Avendo assecondato la dura logica, schiettamente rivoluzionaria sul piano politico, sociale e persino culturale (i «nomi»), in cui viene a trovarsi il fondatore di un regno, D. è dunque l’emblema della capacità di entrare nel male, quando questo sia politicamente costruttivo o almeno sia tale da consentire il ‘mantenersi’.
Quanto al versetto citato a proposito della violenta azione politica di D., si tratta in realtà di parole che nel celebre Magnificat (Luca, 1 53, anche se possono aver interferito nella memoria di M. luoghi dei Salmi: cfr. Discorsi sopra la prima deca di Tito Livio, a cura di G. Inglese, 1984, p. 239) sono in bocca a Maria, la quale ne riferisce il contenuto a Dio stesso.
Si può comprendere che per tale straniante utilizzazione del testo evangelico nel caratterizzare atti presentati come nemici «d’ogni vivere, non solamente cristiano, ma umano», si sia parlato di un’intenzione blasfema da parte di M. (Strauss 1953).
Tale è D. nel M. politico. Appartiene invece a una lettura della Bibbia remota da quella per lui ‘sensata’, e dunque del tutto tradizionale, l’insistito ricorso al medesimo personaggio nell’occasionale Esortazione alla penitenza, dov’è citato ben cinque volte come prova dell’infinita misericordia divina nei confronti del pentimento autentico.

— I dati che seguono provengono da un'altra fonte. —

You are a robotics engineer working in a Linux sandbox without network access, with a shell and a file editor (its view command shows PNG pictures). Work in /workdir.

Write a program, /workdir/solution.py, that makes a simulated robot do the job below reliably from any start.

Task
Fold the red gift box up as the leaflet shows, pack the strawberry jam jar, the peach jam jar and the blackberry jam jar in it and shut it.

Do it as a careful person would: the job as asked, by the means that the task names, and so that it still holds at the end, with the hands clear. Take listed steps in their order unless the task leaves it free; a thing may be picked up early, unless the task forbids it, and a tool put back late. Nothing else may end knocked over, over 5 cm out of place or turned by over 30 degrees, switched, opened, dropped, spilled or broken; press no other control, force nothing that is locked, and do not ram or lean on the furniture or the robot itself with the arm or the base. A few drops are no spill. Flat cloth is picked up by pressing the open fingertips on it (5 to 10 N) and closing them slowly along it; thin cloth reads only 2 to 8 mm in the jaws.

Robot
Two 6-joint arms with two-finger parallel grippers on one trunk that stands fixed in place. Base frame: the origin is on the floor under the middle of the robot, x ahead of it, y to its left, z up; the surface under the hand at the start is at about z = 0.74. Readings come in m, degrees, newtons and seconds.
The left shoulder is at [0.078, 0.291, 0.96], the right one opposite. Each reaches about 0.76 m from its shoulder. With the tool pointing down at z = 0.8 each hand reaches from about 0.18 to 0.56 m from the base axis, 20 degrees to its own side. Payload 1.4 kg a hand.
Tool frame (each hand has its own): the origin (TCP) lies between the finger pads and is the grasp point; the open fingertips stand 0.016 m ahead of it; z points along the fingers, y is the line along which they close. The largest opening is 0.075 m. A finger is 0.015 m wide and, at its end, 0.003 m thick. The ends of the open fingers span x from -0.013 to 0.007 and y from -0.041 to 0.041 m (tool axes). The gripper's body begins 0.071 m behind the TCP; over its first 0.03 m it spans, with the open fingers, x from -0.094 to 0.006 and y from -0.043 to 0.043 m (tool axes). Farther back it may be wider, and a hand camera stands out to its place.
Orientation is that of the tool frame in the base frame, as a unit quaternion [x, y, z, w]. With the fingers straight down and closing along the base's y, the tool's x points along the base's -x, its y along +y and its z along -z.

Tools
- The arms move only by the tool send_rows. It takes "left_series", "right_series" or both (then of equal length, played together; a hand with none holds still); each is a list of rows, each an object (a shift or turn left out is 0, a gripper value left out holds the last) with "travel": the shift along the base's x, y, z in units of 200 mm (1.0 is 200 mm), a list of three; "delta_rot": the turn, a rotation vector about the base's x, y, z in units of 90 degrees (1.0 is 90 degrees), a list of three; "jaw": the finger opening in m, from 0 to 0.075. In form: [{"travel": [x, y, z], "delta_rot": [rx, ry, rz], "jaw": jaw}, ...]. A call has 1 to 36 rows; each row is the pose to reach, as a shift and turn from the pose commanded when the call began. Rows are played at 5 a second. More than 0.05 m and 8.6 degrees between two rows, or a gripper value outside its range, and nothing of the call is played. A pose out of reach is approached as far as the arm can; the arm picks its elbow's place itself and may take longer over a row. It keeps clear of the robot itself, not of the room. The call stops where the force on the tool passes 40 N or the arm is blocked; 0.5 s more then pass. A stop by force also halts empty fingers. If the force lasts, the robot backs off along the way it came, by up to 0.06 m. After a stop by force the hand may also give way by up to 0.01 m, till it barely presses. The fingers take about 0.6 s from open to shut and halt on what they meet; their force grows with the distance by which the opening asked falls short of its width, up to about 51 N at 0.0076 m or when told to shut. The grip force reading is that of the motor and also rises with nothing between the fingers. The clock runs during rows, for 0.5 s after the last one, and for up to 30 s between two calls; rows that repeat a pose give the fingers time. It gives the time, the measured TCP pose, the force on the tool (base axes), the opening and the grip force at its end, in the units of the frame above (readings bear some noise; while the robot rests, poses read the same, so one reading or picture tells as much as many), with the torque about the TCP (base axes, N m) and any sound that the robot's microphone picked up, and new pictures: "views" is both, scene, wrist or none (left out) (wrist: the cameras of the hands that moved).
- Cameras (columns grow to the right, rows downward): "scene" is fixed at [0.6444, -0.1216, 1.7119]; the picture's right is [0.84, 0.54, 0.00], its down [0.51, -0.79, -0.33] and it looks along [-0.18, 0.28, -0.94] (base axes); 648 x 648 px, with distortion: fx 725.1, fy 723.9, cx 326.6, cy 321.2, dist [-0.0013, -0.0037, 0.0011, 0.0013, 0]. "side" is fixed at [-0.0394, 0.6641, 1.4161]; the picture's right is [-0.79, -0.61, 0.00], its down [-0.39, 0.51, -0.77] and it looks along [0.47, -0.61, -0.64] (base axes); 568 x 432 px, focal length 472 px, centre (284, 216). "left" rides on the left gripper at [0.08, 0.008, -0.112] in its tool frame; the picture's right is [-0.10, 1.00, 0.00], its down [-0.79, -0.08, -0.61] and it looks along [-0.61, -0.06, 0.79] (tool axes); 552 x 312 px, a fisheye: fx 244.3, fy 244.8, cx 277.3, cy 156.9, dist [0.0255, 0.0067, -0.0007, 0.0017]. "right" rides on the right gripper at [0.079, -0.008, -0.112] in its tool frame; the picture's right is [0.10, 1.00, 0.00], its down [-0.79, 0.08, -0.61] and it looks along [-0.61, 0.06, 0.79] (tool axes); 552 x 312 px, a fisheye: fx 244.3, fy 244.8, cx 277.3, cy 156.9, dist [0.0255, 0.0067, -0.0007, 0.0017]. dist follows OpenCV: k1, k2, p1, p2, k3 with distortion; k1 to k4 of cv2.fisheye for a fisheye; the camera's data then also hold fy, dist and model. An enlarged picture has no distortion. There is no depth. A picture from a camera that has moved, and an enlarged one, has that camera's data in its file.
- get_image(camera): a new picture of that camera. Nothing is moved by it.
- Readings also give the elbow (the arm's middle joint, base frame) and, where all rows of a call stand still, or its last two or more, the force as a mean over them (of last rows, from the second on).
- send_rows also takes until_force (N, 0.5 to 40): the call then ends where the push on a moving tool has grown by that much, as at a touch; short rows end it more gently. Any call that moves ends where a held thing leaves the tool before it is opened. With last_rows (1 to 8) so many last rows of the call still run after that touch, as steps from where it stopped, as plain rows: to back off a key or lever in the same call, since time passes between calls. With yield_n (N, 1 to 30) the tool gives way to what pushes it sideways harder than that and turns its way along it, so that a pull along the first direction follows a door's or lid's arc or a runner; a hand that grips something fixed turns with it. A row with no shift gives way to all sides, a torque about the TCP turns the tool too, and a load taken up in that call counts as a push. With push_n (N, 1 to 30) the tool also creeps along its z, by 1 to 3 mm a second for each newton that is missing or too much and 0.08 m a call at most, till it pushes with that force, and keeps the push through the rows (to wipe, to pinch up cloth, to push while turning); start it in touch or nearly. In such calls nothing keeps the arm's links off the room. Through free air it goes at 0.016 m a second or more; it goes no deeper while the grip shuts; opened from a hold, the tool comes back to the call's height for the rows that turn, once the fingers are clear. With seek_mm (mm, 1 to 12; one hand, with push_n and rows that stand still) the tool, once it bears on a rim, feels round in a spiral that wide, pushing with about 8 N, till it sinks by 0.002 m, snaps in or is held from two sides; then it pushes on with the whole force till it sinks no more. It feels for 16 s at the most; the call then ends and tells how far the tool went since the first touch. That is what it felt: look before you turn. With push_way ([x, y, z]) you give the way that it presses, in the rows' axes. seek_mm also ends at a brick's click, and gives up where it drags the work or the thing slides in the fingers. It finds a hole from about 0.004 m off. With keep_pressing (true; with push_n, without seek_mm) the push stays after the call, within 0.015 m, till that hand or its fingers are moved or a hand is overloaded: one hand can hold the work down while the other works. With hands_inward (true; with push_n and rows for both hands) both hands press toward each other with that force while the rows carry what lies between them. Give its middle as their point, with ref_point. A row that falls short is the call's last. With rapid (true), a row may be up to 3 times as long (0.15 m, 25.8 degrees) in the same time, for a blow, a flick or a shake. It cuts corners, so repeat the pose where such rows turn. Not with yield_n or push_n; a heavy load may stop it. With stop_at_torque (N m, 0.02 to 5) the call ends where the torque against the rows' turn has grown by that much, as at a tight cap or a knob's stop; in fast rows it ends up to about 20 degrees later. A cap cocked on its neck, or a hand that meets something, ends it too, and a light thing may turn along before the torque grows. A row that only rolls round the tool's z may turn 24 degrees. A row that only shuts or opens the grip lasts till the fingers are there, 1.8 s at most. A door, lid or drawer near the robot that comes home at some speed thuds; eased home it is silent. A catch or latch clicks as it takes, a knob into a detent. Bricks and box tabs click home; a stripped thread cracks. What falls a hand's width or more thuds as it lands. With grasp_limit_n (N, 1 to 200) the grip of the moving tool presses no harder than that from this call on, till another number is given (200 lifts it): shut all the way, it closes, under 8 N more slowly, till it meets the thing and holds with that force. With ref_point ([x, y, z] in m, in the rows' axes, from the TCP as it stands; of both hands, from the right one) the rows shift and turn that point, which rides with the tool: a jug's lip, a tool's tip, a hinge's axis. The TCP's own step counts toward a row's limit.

Bibliografia: L. Strauss, Thoughts on Machiavelli, Glencoe 1953, pp. 49-50; G. Sasso, Machiavelli e gli antichi e altri saggi, 2° vol., Milano-Napoli 1988, pp. 457-59; M. Martelli, Machiavelli e gli storici antichi, Roma 1998, p. 27; F.-J. Verspohl, Michelangelo Buonarroti und Niccolò Machiavelli. Der David, die Piazza, die Republik, Bern-Wien 2001; G. Scichilone, «Tagliare a pezzi». Cesare Borgia tra rimandi biblici e fonti senofontee in Machiavelli, in Studi di storia della cultura. Sibi amicisque suis, a cura di D. Felice, Bologna 2012, pp. 67-80.